Lettre internationale de la Haute Autorité – juillet 2021
En juillet, le Parlement européen adopte des résolutions visant à accroitre la transparence au sein de l’institution et à améliorer la lutte contre la corruption. La médiatrice européenne continue ses enquêtes dans les différentes agences et institutions de l’Union. La Commission européenne, quant à elle, fait part de ses inquiétudes sur la corruption ou encore la pression exercée sur les médias et la justice dans certains Etats membres de l’Union à travers la publication de son rapport annuel sur l’Etat de droit.

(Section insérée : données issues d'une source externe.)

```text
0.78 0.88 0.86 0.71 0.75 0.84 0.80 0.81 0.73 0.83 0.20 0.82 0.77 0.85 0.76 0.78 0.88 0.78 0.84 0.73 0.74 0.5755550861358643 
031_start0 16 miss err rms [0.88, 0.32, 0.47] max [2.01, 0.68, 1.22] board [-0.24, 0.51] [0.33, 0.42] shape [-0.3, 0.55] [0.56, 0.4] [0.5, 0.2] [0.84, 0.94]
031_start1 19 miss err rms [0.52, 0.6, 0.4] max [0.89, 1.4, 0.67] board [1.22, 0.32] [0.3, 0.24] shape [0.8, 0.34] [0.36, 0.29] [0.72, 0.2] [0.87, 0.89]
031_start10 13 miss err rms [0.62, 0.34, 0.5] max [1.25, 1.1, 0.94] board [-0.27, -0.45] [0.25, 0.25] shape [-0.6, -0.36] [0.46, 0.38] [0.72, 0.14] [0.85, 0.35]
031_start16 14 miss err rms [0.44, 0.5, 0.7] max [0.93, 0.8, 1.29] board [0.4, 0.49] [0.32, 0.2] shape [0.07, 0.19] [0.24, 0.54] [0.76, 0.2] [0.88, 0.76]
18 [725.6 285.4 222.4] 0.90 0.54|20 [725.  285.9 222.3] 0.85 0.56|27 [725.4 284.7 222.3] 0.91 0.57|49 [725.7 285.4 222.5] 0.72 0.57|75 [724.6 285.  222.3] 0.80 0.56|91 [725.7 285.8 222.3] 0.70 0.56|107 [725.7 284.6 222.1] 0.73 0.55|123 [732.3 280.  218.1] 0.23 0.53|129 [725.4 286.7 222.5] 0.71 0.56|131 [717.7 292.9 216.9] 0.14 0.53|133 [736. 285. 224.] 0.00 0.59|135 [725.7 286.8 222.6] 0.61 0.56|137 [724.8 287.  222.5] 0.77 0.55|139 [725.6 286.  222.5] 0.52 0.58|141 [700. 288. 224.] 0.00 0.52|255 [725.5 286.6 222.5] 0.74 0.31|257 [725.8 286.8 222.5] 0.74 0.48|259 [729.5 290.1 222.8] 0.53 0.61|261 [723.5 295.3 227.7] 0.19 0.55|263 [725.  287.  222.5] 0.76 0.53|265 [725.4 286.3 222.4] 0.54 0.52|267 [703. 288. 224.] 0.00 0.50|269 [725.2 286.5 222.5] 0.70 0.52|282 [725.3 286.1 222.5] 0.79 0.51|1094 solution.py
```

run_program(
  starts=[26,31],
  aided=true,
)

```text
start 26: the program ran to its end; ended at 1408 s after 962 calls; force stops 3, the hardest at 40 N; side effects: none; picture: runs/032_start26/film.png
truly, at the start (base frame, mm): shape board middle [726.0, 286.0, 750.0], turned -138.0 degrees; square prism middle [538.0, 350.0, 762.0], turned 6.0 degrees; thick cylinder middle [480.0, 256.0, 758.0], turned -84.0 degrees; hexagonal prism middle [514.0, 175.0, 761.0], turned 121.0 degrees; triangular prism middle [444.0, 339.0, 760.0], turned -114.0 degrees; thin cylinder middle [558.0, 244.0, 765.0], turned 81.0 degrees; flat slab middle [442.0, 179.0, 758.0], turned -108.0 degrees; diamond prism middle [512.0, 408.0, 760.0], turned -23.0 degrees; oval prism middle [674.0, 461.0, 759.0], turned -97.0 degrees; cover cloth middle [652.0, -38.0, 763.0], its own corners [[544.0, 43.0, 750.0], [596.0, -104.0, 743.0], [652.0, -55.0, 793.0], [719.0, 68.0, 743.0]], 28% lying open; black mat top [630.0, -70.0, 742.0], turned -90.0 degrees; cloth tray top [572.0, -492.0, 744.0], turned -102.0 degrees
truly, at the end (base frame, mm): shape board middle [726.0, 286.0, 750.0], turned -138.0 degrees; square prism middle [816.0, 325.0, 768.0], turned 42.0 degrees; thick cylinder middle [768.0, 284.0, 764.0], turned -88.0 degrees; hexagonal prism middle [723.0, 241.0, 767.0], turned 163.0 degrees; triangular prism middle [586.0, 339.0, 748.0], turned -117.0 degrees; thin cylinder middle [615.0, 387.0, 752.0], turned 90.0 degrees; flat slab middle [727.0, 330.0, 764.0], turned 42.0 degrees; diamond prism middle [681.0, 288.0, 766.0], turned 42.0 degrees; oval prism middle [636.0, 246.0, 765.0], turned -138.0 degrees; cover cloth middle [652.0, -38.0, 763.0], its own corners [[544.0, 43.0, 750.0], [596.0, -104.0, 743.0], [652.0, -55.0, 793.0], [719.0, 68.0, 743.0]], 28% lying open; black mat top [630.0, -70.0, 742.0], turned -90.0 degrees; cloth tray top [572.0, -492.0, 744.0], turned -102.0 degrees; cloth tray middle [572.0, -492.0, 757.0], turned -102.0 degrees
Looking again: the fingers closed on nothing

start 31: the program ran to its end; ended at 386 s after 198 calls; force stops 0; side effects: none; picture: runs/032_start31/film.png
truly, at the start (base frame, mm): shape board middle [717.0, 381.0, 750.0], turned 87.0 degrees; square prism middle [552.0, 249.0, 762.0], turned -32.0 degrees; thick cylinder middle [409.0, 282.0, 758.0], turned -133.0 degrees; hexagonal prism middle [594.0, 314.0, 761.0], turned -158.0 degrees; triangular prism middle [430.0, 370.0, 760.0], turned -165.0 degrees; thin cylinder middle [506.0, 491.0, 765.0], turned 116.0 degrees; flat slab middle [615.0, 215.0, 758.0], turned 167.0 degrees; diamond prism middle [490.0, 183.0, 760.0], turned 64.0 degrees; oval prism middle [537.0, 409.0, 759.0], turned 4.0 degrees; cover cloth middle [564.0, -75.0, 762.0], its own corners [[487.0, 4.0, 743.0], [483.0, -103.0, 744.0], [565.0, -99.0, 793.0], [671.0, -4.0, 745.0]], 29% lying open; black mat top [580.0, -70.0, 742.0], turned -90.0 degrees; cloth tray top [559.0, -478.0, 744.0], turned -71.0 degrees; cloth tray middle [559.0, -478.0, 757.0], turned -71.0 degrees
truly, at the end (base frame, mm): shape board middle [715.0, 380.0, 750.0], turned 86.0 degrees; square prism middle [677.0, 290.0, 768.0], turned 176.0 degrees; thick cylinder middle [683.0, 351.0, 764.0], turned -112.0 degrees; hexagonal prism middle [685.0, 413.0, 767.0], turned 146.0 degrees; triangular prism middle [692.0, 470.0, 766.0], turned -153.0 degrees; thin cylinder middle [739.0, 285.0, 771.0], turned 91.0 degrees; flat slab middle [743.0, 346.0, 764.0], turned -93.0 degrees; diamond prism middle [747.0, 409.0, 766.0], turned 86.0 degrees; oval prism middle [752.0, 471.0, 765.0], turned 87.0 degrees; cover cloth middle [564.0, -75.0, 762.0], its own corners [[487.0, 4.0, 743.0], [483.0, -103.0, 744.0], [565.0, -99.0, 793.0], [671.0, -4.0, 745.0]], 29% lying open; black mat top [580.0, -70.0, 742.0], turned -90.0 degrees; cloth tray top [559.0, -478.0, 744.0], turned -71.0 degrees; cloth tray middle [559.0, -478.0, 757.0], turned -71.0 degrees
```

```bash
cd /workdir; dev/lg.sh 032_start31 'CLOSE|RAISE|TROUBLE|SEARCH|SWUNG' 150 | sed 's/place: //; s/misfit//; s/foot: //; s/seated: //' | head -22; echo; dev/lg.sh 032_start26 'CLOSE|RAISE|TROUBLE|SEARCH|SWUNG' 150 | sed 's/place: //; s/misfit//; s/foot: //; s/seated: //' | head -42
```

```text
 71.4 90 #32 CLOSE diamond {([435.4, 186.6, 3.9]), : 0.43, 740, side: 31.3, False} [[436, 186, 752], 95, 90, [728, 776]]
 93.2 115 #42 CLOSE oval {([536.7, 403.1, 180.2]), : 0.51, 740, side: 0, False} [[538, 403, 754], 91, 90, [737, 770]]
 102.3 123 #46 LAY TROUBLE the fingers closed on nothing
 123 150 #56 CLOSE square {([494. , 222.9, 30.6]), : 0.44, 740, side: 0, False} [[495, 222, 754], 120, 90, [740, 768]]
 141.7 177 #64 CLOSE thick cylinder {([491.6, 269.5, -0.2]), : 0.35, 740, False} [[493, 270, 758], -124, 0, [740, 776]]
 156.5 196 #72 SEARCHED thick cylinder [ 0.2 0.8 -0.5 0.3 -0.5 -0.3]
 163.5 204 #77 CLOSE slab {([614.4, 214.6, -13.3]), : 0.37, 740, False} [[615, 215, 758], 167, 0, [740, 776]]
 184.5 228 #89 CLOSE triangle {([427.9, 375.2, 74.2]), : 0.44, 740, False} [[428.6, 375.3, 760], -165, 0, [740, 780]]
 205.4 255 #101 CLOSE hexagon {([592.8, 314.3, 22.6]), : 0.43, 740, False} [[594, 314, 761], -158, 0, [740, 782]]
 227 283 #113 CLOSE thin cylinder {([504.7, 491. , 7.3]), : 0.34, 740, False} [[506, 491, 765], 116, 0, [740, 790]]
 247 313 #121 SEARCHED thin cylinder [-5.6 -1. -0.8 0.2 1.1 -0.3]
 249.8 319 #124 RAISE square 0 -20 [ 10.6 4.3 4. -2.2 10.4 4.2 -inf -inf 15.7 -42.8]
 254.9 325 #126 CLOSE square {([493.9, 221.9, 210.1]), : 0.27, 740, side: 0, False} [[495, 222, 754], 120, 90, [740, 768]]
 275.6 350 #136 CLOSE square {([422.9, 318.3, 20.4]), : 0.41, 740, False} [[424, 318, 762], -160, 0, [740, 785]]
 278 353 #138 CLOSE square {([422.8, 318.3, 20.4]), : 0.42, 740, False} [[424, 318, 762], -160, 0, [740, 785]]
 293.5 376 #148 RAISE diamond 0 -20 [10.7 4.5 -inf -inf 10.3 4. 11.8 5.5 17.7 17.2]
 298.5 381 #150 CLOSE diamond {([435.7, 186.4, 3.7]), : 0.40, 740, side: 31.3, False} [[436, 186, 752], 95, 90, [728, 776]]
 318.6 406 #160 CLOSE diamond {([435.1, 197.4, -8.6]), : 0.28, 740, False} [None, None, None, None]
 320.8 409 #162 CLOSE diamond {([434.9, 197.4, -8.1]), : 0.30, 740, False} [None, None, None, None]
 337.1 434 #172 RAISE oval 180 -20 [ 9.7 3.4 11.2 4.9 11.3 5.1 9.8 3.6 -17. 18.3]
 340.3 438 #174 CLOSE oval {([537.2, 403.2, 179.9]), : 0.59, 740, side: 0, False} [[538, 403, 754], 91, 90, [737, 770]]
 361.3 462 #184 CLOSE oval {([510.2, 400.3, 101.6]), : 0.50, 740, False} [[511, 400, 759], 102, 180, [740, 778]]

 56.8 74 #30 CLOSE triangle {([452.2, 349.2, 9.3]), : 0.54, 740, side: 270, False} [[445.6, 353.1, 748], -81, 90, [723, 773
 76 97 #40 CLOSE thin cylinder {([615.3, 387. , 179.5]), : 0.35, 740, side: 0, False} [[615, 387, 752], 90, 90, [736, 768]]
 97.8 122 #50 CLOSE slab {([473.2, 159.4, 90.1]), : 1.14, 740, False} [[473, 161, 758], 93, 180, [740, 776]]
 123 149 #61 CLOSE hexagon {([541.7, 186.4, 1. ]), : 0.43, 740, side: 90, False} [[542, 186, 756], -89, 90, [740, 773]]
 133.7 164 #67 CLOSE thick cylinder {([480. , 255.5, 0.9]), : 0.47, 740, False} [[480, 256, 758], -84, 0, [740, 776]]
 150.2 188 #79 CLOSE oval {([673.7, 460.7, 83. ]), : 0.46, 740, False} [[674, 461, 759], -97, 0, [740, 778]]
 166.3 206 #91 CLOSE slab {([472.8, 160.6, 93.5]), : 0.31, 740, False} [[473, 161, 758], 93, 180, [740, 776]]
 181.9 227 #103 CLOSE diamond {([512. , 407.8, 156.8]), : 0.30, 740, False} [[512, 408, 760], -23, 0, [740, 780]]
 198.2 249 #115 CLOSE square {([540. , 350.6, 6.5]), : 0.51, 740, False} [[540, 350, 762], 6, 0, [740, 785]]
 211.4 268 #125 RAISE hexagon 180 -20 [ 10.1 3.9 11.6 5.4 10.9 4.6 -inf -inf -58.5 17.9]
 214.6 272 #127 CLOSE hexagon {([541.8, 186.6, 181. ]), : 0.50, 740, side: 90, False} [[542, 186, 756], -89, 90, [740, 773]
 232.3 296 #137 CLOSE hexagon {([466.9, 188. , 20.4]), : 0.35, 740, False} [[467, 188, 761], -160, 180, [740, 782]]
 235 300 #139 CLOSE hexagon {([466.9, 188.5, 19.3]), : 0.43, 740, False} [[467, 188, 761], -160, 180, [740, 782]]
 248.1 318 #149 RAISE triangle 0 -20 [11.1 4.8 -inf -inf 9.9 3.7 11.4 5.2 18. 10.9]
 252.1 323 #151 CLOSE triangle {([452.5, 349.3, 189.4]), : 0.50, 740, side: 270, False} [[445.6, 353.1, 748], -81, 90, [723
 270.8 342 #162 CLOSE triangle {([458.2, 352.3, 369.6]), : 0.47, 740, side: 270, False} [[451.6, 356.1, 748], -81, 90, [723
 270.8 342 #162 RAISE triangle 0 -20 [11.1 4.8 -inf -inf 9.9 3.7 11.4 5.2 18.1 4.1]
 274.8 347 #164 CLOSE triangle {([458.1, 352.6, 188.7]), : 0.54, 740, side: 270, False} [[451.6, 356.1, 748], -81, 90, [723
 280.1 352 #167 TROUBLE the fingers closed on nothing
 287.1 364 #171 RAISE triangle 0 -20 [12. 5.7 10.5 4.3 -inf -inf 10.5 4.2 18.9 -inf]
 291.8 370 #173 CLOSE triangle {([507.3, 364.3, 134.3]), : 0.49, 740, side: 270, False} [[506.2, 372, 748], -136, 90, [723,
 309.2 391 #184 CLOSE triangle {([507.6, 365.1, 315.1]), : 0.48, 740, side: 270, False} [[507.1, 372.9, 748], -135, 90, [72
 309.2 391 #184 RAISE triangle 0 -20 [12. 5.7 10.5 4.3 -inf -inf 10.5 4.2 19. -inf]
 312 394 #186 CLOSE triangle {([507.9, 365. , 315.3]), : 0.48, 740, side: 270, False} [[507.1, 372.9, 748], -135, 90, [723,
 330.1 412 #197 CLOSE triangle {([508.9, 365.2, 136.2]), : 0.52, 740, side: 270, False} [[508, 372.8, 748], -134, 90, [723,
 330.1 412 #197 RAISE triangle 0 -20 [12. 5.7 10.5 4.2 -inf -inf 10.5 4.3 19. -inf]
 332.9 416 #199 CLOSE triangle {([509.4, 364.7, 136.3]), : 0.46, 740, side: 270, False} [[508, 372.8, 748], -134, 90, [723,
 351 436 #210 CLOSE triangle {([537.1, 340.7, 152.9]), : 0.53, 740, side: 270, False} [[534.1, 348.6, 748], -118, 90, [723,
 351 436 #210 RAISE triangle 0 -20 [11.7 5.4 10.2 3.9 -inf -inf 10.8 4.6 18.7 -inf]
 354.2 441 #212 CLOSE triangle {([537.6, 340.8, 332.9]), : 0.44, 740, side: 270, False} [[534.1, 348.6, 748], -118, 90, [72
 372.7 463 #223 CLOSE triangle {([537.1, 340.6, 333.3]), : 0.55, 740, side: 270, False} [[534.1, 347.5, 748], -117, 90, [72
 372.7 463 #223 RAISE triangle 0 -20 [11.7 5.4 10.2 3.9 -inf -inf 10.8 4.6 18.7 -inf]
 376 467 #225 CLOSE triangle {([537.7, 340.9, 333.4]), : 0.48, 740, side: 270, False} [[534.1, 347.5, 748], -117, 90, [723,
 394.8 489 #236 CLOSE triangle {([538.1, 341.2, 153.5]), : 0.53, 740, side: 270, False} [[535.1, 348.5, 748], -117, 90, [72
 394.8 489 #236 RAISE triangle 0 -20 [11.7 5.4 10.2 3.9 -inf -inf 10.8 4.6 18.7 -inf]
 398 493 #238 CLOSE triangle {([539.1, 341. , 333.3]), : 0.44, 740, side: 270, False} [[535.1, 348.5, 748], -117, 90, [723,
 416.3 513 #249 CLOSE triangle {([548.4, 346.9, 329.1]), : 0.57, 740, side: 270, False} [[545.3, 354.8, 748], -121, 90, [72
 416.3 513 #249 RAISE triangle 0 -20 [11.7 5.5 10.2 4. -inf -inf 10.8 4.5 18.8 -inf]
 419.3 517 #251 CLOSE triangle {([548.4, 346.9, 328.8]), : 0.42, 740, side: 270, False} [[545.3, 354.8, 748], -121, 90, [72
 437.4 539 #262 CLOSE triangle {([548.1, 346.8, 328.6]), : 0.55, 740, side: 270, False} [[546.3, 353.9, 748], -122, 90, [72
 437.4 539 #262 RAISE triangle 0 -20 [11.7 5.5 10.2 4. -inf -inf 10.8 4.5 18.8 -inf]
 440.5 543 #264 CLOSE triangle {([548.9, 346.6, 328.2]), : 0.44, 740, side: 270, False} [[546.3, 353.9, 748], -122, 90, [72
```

Dans le reste du monde, la Biélorussie, le Gabon et l’Afrique du Sud condamnent des atteintes à la probité d’anciens hauts représentants de leur pays, tandis que l’Irak annonce officiellement le lancement d’un programme anticorruption.
UNION EUROPÉENNE (UE)
La conférence des présidents du Parlement européen a approuvé, le 1er juillet, un usage plus large des scrutins par appel nominal pour aller dans le sens d’une transparence accrue des votes au Parlement. Cet usage permet de savoir ce que chaque député a voté et ne concernera toutefois que la procédure actuelle de vote à distance mise en place dans le contexte de pandémie. De ce fait, il ne perdurera pas automatiquement une fois que cette dernière sera terminée. (Contexte, 5 juillet 2021)
Le Parlement a adopté, le 7 juillet, une résolution saluant le régime mondial des sanctions de l’Union européenne en matière de droit de l’Homme et a demandé que la corruption soit incluse comme infraction punissable. Ce régime mondial, adopté en 2020, permet de sanctionner des personnes physiques ou morales, étatiques ou non, qui auraient violé les droits de l’Homme. Les sanctions vont de l’interdiction de pénétrer sur le territoire au gel des avoirs dans l’UE. Le Parlement a invité la Commission à présenter une proposition législative visant à étendre le champ d’application du régime mondial des sanctions de l’Union à la corruption. (Parlement européen, 7 juillet 2021, European Parliament, 7 juillet 2021)
La commission des Affaires constitutionnelles du Parlement européen a adopté, le 14 juillet, un rapport non contraignant pour appeler la Commission européenne à proposer un organe éthique européen. Ce scrutin a été marqué par l’opposition du Parti populaire européen (PPE) qui a voté contre le texte. Ce nouvel organisme indépendant pourrait ouvrir des enquêtes sur d’éventuels conflits d’intérêts impliquant les commissaires, eurodéputés et le personnel des institutions participantes. (Parlement européen, 14 juillet 2021, European Parliament, 14 juillet 2021)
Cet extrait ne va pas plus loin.